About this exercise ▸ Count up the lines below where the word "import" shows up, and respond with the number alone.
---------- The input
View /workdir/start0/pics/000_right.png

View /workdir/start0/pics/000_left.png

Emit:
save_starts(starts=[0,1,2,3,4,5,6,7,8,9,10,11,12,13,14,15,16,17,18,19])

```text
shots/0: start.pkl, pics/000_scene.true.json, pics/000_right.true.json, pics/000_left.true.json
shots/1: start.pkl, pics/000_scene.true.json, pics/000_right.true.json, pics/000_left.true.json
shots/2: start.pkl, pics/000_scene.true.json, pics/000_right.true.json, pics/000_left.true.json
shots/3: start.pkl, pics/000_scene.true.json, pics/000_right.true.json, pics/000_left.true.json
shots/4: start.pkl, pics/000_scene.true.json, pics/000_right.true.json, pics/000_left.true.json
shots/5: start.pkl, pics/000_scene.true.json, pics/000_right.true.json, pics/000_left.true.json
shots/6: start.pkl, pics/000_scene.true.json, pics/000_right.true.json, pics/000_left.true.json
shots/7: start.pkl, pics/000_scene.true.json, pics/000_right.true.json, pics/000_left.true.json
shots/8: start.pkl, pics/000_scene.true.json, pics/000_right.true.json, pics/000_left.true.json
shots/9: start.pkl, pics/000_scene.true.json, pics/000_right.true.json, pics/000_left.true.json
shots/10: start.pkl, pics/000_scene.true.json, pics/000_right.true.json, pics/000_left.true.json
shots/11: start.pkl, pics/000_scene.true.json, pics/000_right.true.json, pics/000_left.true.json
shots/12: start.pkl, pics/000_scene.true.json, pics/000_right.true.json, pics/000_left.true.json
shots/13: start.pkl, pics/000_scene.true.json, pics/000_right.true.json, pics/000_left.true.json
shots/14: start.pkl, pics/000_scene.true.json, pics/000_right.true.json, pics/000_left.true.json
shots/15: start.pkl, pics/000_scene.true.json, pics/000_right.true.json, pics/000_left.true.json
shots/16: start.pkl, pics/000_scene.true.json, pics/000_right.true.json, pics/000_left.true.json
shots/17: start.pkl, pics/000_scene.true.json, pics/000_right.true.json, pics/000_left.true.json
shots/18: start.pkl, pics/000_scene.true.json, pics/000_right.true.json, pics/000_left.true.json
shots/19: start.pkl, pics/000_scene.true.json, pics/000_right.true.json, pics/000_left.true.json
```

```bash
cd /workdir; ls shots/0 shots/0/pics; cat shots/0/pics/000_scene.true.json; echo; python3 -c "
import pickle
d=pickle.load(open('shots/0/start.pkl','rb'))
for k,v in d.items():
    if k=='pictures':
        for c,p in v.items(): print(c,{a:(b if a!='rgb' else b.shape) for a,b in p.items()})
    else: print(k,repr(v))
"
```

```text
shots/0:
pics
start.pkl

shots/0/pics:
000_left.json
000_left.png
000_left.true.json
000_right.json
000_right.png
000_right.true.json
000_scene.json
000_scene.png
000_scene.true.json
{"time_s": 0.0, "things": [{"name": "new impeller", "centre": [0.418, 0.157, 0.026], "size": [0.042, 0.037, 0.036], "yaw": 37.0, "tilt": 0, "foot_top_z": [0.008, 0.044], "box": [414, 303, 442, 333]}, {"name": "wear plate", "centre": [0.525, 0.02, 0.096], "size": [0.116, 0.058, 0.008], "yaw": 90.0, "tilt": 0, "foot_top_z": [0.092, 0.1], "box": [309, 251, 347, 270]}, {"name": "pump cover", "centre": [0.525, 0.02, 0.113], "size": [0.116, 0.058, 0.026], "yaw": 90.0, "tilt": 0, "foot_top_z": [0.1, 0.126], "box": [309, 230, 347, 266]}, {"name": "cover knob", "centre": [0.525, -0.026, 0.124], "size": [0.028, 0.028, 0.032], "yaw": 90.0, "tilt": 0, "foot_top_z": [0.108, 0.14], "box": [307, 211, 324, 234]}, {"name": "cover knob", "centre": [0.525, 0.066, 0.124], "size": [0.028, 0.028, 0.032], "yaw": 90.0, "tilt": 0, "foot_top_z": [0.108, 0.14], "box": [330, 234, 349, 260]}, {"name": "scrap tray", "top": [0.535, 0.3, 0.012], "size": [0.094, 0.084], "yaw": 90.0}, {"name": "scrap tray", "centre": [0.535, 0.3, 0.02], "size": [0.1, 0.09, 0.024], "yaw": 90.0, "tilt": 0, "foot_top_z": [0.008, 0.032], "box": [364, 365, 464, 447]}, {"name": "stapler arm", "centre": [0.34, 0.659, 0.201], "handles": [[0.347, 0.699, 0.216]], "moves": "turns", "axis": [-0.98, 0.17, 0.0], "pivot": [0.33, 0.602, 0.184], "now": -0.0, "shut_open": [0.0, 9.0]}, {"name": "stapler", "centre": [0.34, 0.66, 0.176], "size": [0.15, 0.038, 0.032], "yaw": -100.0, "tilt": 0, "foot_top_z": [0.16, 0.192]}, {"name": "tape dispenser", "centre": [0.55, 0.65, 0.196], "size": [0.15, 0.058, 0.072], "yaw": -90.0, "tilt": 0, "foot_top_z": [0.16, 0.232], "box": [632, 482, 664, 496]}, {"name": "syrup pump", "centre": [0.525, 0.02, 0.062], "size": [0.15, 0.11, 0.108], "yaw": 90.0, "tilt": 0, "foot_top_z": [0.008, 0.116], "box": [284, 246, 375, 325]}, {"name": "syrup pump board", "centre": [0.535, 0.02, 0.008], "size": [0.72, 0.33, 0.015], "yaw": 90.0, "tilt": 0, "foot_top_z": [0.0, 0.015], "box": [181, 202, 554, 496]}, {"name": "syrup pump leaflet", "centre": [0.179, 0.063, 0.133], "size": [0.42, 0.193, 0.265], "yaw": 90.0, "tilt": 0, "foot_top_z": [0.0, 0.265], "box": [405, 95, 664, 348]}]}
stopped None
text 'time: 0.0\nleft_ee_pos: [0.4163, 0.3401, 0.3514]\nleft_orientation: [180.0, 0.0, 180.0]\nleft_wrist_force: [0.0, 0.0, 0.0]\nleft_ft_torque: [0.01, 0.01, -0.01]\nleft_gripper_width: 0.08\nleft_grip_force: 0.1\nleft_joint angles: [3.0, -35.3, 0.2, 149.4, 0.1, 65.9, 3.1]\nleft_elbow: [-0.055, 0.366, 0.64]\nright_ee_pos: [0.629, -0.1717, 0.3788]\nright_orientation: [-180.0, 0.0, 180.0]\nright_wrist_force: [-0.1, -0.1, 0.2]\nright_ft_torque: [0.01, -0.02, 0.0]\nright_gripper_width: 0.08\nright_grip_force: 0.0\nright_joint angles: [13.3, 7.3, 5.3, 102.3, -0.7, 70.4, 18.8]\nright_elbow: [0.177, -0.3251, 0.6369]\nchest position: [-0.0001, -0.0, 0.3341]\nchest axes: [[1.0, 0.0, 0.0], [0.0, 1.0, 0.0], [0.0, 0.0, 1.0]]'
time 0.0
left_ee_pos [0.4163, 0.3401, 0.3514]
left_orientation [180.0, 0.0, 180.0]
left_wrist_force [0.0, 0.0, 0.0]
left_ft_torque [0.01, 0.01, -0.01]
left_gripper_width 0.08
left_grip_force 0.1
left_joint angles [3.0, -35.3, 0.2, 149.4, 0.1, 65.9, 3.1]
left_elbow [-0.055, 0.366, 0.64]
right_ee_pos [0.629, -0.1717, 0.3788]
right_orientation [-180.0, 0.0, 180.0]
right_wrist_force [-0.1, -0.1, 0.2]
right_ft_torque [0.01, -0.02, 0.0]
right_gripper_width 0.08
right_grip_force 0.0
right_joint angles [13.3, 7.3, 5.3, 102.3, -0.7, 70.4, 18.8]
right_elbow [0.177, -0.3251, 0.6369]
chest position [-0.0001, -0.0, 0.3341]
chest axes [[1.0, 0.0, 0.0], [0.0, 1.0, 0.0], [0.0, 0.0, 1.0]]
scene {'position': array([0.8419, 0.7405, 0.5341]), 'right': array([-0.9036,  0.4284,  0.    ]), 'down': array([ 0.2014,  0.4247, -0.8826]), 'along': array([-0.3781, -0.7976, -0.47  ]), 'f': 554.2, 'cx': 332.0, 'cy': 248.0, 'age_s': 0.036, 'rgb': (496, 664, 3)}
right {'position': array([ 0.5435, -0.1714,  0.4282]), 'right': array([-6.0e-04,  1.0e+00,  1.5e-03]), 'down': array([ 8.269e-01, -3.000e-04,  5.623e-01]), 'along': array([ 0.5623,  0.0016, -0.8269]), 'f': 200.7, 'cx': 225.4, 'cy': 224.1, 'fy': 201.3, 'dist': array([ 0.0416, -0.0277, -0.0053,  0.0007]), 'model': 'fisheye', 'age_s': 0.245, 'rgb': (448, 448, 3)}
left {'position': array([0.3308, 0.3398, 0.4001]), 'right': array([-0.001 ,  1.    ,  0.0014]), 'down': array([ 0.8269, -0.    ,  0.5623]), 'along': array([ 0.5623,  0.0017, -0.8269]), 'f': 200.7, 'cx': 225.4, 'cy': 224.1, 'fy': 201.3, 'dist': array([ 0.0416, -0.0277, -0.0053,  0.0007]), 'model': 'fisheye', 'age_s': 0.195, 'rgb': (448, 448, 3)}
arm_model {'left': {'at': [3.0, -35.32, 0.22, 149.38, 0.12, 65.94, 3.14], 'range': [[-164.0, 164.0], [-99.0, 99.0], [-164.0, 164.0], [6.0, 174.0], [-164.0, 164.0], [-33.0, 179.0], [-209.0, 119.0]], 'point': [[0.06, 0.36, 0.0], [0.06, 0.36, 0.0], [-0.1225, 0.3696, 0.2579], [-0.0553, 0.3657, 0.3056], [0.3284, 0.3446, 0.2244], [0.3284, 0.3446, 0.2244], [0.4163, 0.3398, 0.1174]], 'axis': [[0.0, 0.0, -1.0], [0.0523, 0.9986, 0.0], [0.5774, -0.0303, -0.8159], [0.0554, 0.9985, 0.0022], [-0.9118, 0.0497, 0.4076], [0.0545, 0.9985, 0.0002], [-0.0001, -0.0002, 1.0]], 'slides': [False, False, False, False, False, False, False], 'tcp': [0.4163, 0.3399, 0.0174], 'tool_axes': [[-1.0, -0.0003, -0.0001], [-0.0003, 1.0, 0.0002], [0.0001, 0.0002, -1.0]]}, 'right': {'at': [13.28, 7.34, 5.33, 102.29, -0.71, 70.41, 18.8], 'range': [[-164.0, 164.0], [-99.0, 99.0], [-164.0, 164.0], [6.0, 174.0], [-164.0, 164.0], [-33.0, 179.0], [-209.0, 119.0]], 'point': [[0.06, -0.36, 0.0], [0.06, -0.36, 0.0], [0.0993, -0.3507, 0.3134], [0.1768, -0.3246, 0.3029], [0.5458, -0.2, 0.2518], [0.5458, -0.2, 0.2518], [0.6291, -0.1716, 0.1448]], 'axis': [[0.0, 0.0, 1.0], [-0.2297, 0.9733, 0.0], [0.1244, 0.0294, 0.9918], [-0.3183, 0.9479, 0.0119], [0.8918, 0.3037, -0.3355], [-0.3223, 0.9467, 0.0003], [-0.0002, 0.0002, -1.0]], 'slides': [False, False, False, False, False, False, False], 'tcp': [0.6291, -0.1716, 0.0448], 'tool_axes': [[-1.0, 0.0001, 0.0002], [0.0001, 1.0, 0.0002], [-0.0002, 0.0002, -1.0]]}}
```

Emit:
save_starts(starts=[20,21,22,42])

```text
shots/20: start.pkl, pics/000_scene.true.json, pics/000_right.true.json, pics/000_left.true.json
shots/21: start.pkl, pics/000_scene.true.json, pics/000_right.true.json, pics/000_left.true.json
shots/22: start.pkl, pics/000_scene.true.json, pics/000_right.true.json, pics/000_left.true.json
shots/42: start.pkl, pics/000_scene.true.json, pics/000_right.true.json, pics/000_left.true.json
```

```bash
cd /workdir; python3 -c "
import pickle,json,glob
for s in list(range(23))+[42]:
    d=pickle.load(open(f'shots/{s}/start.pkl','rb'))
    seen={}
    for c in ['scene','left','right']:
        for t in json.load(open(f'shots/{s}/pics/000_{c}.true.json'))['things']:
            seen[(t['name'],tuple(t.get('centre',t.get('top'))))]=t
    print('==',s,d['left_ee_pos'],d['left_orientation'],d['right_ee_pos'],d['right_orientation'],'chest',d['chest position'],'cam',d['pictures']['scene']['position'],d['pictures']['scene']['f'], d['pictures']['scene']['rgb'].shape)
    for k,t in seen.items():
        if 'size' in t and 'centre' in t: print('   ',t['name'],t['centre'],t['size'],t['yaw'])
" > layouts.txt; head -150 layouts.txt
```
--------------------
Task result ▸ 2